Iran is experiencing wide-scale blackouts and unhealthy levels of smog. The government says bitcoin mining operations, which use a great amount of electricity, are to blame. The government has already shut down at least one licensed mining operation and is now going after rogue mining operations. People running the bitcoin mines in Iran are say the government is simply blaming the miners for the problems and that the cause of the blackouts and smog lies elsewhere.
From The Washington Post:
"The miners have nothing to do with the blackouts," Ziya Sadr, a cryptocurrency researcher in Tehran, told The Washington Post. "Mining is a very small percentage of the overall electricity capacity in Iran."
He added, "It is a known fact that the mismanagement and the very terrible situation of the electricity grid in Iran and the outdated equipment of power plants in Iran can't support the grid."
The government itself has pointed to cheap electricity rates, enabled by government subsidies, as another major cause of the blackouts. A member of the board of the Iranian Blockchain Association told IRNA that the electricity used by cybercurrency miners in Iran was estimated to be about equal to the electricity lost by the network during distribution.

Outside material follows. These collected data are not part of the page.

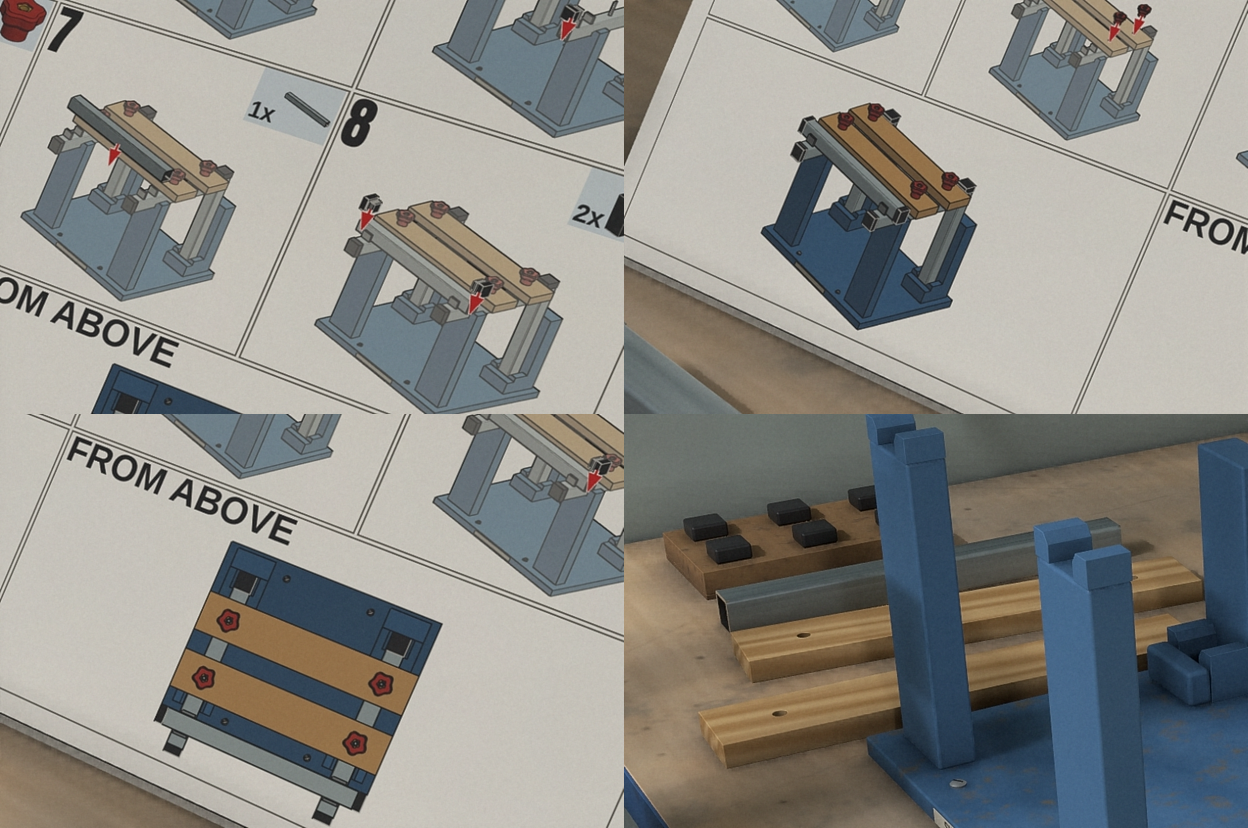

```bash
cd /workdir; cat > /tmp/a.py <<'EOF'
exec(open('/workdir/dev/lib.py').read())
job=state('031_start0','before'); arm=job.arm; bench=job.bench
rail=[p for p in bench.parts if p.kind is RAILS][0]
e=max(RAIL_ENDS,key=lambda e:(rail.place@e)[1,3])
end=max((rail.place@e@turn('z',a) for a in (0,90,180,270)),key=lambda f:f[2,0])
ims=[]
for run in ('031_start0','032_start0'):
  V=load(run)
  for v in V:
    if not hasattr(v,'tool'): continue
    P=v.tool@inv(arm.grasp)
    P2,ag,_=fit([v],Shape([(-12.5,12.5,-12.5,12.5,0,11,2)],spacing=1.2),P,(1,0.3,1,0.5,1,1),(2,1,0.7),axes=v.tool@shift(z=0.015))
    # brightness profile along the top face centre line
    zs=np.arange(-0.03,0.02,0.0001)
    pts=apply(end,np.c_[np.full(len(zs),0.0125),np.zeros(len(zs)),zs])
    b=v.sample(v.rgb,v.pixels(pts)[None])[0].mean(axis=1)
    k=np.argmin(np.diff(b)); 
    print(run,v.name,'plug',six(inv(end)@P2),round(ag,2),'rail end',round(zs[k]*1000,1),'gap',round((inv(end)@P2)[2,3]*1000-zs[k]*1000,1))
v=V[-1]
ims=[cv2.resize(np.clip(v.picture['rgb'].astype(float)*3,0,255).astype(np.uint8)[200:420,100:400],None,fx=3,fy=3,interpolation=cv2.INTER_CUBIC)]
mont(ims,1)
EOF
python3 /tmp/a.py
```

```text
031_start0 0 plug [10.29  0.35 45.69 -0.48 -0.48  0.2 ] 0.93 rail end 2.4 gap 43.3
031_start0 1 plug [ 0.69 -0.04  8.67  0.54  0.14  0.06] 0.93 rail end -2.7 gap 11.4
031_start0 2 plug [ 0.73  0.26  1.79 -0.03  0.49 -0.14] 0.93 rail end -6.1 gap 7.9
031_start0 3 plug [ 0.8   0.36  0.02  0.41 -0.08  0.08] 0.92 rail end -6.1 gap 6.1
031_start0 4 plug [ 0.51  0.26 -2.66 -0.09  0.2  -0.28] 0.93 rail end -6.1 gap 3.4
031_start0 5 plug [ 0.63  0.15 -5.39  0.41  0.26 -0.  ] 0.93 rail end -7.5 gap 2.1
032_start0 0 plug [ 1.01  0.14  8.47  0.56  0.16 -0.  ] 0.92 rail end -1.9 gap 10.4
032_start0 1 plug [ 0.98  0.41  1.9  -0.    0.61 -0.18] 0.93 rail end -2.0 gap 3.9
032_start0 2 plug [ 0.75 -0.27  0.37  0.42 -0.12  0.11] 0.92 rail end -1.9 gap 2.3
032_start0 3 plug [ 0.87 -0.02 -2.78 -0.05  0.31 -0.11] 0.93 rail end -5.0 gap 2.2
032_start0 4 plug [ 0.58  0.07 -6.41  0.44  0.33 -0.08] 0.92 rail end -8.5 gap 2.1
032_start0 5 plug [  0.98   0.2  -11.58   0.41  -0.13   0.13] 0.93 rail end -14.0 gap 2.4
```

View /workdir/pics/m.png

One quibble with The Washington Post piece. It states, "Decentralized cryptocurrencies rely on high-powered computers to verify that transactions are legitimate by solving complicated mathematical problems." That's incorrect on two counts. First, transactions are not verified by solving complicated mathematical problems. Miners compete for rewards by trying to be the first to guess a random number. There's nothing complicated about guessing it. And second, cryptocurrencies do not "rely on high-powered computers to verify that transactions are legitimate." The reason miners use high powered computers is that the miners are competing with each other to make as many guesses as possible, and the more power their computers, the faster they can make guesses. But if 99.9% of all the computing power devoted to mining was shut down, the remaining miners would still be able to verify the transactions at the same rate they are verified now, because the bitcoin network automatically adjusts the difficulty of guessing the random number to match the computing power devoted to guessing it.